従来の日本的な「よい・美しい」は、静的(スタティク)であり、様式(パターン)が支配し、儀式的である。
例えば、日本の高級と言われる「もの」や「店」を見ると、平面的・鋭角的で、形式美が優先している。
豊かな美しさ=豊穣の美ではない。
内容が形式を打ち破り、溢れだし、あらたなカタチを自ずとつくるというダイナミズムとは無縁だ。
従来の支配的な日本文化は、広がりをもち、馥郁とエロースが立ち昇る世界とは逆で、内容が閉じた二次元的な形式の中に押し込められ、従属させられている。そこでは、人間の原初的エネルギーは、儀式を執り行う所作にまで変質させられてしまう。自由闊達で柔らかな拡がりをもつ豊かな世界は、固い形式によって消去される。画一化な管理主義、非・人間的な悦びのない灰色の世界が「正しい」とされてしまう。それが日常の所作の強要によってつくられる型の文化であり、人間性=主観性の排除を招来する深い洗脳に過ぎないことに気づいている人は少ない。
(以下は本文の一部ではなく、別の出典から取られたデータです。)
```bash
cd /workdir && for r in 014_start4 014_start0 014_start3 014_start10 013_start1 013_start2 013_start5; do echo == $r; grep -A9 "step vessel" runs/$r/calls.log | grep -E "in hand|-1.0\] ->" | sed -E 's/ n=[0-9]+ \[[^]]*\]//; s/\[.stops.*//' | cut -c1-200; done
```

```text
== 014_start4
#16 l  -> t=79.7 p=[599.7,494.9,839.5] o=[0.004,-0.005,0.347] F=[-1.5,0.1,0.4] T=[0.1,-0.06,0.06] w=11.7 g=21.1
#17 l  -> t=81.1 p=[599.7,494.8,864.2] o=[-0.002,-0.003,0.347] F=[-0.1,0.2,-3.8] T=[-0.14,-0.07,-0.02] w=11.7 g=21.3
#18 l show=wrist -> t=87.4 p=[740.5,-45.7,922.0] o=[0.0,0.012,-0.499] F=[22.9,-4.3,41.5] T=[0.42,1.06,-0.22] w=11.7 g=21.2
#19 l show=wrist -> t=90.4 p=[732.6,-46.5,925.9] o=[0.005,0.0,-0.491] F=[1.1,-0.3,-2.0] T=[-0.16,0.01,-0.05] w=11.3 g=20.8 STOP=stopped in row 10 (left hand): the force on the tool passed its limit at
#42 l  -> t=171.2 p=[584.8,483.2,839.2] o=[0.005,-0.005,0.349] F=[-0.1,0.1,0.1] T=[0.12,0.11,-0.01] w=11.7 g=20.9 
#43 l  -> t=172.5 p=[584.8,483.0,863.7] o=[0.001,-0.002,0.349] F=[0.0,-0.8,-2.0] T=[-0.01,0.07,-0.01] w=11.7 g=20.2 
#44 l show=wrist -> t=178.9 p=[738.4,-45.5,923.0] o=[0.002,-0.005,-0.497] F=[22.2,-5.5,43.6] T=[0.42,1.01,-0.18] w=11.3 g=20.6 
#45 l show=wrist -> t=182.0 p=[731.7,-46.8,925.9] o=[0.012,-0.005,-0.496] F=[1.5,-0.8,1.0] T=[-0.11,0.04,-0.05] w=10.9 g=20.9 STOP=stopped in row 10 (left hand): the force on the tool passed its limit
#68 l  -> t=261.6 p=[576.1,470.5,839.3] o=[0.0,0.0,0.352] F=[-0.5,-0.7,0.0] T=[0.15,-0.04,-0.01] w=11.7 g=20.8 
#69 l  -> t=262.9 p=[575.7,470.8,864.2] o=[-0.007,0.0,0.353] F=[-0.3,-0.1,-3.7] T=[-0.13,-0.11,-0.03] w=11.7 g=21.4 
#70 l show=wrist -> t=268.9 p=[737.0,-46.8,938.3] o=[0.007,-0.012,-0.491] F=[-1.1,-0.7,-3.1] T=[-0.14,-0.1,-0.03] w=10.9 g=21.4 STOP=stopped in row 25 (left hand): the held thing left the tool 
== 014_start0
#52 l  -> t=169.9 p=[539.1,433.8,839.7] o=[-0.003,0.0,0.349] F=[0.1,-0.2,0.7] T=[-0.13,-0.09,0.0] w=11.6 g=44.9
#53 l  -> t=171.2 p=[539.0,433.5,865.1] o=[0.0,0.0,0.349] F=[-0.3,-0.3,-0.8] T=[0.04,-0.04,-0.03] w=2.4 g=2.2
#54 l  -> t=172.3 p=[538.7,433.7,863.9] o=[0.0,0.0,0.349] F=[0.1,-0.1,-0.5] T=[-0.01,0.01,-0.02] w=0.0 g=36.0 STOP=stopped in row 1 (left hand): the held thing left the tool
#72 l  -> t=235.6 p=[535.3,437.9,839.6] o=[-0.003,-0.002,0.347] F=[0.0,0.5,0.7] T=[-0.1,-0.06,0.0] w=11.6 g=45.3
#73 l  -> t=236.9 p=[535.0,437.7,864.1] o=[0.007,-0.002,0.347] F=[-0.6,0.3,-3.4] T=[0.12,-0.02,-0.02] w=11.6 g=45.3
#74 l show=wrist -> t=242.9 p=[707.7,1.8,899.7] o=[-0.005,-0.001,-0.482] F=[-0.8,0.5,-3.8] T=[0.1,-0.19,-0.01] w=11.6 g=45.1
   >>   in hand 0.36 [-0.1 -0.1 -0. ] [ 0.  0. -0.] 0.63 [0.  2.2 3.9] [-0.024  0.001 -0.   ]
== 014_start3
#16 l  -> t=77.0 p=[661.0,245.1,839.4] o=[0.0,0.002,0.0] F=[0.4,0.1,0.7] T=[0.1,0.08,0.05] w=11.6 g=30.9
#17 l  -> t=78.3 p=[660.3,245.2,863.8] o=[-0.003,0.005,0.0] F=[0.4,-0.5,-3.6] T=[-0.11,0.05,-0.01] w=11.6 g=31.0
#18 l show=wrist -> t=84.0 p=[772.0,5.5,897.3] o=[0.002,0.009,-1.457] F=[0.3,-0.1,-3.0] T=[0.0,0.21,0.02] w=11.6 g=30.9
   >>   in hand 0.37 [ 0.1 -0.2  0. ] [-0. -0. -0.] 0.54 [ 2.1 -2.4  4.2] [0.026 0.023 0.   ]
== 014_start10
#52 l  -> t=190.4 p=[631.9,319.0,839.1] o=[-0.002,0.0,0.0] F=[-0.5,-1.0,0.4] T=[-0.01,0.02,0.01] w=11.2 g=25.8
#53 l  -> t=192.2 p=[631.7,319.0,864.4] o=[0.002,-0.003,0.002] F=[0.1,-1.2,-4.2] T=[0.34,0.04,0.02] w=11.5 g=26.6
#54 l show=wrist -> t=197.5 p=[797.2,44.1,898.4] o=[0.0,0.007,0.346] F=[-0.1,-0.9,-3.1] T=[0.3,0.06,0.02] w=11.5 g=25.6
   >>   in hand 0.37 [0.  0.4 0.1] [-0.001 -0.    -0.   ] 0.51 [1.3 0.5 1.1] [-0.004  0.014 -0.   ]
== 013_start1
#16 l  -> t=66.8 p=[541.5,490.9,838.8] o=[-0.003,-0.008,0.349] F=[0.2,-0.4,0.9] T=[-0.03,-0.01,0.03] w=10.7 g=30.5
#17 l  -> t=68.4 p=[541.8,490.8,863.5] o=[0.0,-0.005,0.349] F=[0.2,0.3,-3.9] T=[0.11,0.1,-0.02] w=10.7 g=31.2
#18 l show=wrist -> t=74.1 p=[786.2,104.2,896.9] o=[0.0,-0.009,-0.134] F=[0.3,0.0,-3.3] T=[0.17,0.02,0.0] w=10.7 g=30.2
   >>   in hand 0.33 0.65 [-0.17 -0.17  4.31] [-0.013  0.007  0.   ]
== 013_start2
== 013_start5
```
この不幸な国では、子どもたちまでも、幼い一時期をのぞいては、みな灰色である。
古い日本、儀式や形式が「神」となる非人間的な文化は、すでに完全に行き詰まっている。新たな日本は、様式的な知ではなく、深い納得の知=腑に落ちる知=「民知」の支えによってのみ可能だ。これは原理である。